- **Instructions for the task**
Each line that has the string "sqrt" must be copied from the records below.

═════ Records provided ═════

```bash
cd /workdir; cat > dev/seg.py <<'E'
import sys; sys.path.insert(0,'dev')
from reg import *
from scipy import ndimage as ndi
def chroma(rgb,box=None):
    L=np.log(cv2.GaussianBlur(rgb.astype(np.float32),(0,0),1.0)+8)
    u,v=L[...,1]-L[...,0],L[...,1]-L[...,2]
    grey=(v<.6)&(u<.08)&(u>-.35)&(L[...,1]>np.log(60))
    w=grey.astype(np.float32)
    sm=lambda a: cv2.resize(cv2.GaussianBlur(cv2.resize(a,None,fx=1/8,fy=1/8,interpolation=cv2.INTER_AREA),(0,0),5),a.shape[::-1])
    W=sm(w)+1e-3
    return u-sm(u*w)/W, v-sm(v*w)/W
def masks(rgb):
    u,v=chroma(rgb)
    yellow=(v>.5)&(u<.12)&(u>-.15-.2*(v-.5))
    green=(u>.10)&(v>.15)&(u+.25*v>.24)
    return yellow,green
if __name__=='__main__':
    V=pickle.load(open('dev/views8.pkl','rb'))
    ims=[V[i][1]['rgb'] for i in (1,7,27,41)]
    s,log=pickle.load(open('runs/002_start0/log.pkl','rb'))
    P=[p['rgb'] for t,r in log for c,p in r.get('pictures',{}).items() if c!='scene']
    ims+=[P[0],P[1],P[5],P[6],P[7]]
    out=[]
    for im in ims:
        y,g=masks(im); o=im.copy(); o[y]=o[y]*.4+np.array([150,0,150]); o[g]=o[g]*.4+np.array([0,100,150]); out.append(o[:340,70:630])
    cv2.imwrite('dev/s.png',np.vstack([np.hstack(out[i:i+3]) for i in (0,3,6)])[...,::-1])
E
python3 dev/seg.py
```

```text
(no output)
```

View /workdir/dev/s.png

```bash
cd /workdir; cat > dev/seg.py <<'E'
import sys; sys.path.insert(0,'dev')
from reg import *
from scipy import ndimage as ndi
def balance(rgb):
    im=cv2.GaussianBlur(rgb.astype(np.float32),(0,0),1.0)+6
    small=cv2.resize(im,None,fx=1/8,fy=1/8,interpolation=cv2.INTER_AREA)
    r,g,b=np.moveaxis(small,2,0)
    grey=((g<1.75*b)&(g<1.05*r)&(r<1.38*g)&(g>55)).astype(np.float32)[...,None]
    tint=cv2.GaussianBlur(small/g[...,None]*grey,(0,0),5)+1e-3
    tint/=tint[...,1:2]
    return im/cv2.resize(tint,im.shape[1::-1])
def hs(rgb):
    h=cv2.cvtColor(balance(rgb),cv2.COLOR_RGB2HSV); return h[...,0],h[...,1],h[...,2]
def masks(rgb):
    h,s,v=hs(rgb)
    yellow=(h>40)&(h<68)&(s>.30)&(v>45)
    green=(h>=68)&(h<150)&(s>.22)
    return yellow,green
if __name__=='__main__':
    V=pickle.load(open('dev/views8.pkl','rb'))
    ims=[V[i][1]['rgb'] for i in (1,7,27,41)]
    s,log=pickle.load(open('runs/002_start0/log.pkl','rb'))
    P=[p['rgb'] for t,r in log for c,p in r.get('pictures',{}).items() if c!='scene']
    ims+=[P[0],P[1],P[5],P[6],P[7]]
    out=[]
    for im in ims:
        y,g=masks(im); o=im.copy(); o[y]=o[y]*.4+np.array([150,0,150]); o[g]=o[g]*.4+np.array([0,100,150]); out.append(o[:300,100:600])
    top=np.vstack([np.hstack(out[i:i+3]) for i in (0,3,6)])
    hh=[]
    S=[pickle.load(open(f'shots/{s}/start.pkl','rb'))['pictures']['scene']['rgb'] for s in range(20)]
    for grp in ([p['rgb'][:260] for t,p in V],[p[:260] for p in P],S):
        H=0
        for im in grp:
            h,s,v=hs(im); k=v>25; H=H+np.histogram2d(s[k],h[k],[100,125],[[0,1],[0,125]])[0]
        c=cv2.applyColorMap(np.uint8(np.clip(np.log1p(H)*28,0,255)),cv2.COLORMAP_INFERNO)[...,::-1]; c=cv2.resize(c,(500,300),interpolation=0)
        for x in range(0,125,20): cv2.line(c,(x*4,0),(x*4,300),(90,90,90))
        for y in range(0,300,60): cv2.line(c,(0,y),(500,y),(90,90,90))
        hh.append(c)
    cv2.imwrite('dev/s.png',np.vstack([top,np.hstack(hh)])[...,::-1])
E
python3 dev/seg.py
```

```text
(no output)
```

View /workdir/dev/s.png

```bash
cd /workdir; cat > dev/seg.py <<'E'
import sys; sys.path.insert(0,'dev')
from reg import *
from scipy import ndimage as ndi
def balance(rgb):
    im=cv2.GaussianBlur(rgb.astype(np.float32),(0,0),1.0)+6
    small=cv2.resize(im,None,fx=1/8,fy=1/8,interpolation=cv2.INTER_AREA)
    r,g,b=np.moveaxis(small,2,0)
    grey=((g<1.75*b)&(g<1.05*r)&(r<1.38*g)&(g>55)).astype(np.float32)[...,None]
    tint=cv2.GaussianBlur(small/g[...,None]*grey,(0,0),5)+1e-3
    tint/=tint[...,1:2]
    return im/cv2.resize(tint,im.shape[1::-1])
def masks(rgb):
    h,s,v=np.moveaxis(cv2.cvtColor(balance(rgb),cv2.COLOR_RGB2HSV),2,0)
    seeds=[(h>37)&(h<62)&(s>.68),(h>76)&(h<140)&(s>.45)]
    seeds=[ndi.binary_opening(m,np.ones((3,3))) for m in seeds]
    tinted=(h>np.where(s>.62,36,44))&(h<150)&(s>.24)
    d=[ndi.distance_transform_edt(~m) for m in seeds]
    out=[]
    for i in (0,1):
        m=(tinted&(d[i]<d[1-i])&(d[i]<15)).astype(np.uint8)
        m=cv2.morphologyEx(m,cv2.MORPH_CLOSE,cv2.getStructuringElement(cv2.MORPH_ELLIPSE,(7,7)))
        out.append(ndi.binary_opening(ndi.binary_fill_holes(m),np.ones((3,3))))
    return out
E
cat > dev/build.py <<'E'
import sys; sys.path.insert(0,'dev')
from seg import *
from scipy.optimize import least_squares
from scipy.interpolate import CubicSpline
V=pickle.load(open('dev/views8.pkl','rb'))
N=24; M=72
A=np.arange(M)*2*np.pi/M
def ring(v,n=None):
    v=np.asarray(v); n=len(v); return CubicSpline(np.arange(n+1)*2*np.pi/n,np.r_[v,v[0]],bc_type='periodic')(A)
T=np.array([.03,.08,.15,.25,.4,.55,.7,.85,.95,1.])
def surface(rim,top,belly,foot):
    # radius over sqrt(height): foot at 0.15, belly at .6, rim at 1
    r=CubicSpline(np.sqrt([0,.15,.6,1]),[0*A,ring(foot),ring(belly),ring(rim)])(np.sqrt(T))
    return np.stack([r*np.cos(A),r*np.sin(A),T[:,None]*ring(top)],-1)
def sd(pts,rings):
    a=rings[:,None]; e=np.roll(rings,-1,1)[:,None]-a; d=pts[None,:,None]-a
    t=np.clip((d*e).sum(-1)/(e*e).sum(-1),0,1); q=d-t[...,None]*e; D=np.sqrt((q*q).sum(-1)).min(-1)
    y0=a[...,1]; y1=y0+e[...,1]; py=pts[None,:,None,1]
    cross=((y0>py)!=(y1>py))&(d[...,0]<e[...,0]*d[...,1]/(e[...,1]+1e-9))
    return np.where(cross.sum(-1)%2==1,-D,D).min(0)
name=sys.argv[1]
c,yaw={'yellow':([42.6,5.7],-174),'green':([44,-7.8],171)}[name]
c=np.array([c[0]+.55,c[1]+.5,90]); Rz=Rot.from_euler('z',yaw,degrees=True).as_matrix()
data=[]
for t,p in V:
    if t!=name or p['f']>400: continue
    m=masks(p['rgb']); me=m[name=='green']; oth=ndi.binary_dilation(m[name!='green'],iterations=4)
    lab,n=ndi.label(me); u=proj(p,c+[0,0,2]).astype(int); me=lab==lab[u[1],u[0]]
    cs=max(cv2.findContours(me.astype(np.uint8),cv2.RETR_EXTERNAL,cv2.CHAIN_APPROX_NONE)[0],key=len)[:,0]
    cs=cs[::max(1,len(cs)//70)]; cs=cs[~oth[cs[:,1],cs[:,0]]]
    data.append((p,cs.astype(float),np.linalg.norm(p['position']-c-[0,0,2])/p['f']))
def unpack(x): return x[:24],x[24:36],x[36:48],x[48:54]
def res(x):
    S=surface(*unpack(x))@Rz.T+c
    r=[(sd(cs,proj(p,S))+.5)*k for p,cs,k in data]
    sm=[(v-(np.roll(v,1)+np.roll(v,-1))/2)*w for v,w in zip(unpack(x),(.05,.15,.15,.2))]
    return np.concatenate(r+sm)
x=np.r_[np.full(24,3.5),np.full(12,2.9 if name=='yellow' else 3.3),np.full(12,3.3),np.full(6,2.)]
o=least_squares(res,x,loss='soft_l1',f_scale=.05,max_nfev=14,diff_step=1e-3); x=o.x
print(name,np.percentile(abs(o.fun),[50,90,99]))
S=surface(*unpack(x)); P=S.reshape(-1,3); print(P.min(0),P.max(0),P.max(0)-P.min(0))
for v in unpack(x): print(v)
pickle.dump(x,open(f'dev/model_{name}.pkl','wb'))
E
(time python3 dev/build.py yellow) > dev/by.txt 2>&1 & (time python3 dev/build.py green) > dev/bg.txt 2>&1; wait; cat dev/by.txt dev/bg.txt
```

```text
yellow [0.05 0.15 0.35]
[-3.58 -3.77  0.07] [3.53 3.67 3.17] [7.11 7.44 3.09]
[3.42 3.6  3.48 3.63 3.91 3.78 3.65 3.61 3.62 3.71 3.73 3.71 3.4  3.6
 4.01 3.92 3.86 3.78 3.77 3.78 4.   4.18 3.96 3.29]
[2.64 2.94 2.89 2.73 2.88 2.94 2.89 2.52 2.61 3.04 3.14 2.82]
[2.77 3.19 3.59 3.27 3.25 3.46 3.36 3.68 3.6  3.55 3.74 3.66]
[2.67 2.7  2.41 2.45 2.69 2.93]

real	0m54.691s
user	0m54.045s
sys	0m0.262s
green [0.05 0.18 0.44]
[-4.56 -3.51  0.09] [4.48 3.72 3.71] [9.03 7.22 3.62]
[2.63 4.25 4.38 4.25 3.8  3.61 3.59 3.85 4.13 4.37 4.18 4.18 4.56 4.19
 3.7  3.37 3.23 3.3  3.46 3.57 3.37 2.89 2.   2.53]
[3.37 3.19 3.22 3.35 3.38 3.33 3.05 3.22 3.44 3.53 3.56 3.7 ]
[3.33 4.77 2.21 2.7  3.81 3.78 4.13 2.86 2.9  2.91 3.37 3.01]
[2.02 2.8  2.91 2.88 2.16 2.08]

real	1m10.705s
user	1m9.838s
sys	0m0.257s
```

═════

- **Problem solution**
    # radius over sqrt(height): foot at 0.15, belly at .6, rim at 1
    r=CubicSpline(np.sqrt([0,.15,.6,1]),[0*A,ring(foot),ring(belly),ring(rim)])(np.sqrt(T))
    t=np.clip((d*e).sum(-1)/(e*e).sum(-1),0,1); q=d-t[...,None]*e; D=np.sqrt((q*q).sum(-1)).min(-1)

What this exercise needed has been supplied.